Unsupervised Domain Adaptation for Remote Sensing Image Semantic Segmentation Using Region and Category Adaptive Domain Discriminator
Xiaoshu Chen, Shaoming Pan, Yanwen Chong
Abstract
By reason of factors such as terrains, weather conditions, sensor imaging methods and cultural and economic development, there is a large shift between the remote sensing imagery collected from different geographic locations and different sensors, which makes the state-of-the-art semantic segmentation models trained on source domain (a image set gathered from specific geographic locations and sensors) difficult to generalize to target domain (another image set collected from other geographic locations and sensors). Currently, unsupervised domain adaptation using adversarial training whose purpose is to align the marginal distribution in the output space between source and target domain, is the most explored and practical approach to address this issue. However, this global alignment approach does not take into account diversities of different regions in a specific image nor the category-level distribution, which leads to the consequence that some regions and categories which are already well aligned between the source and target domain may be incorrectly remapped. Therefore, we propose a region and category adaptive domain discriminator, aiming to emphasize the differences in regions and categories during the process of alignment.

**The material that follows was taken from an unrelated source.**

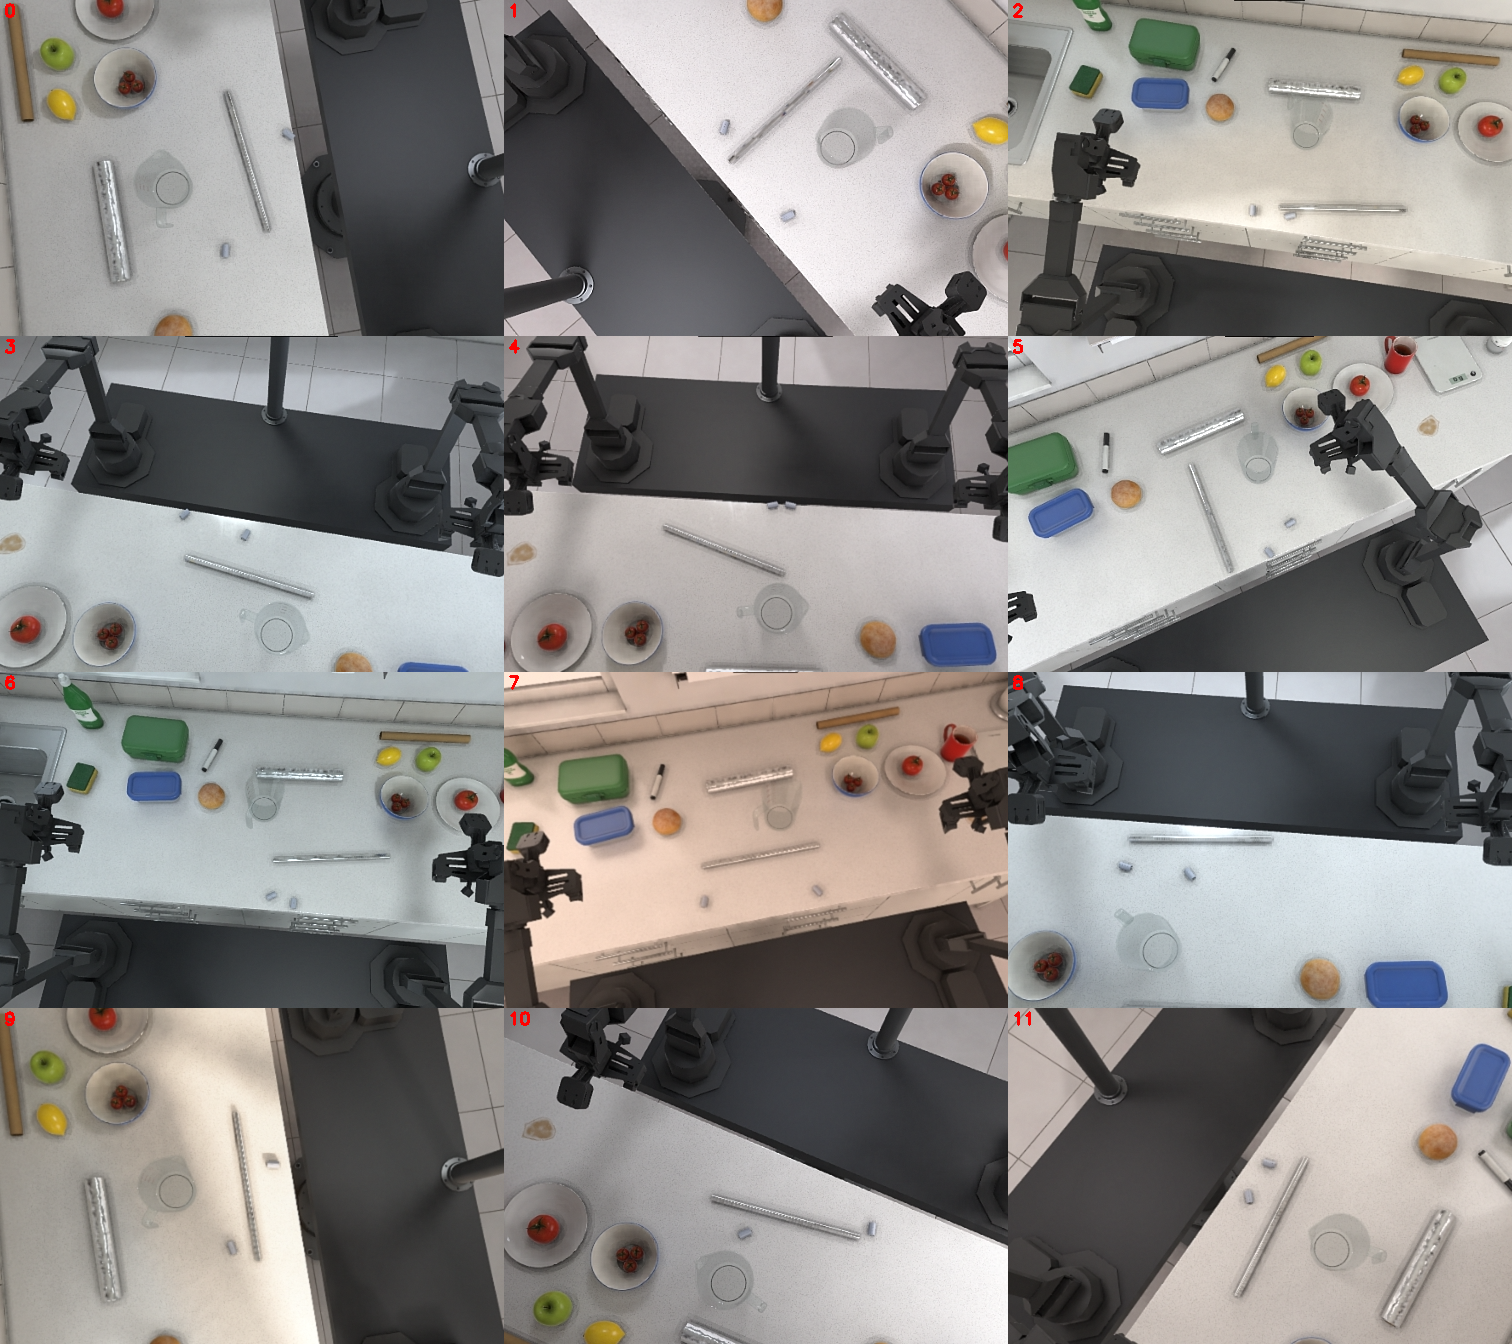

Specifically, on the one hand, we propose an entropy-based regional attention module in domain discriminator to emphasize the importance of difficult-to-align regions. On the other hand, we propose a class-clear module to update only the distribution of existing categories in one iteration without affecting all categories. Finally, a lot of experiments are introduced to indicate that the proposed method can obtain better results when compared with other state-of-the-art unsupervised domain adaptation methods using adversarial training.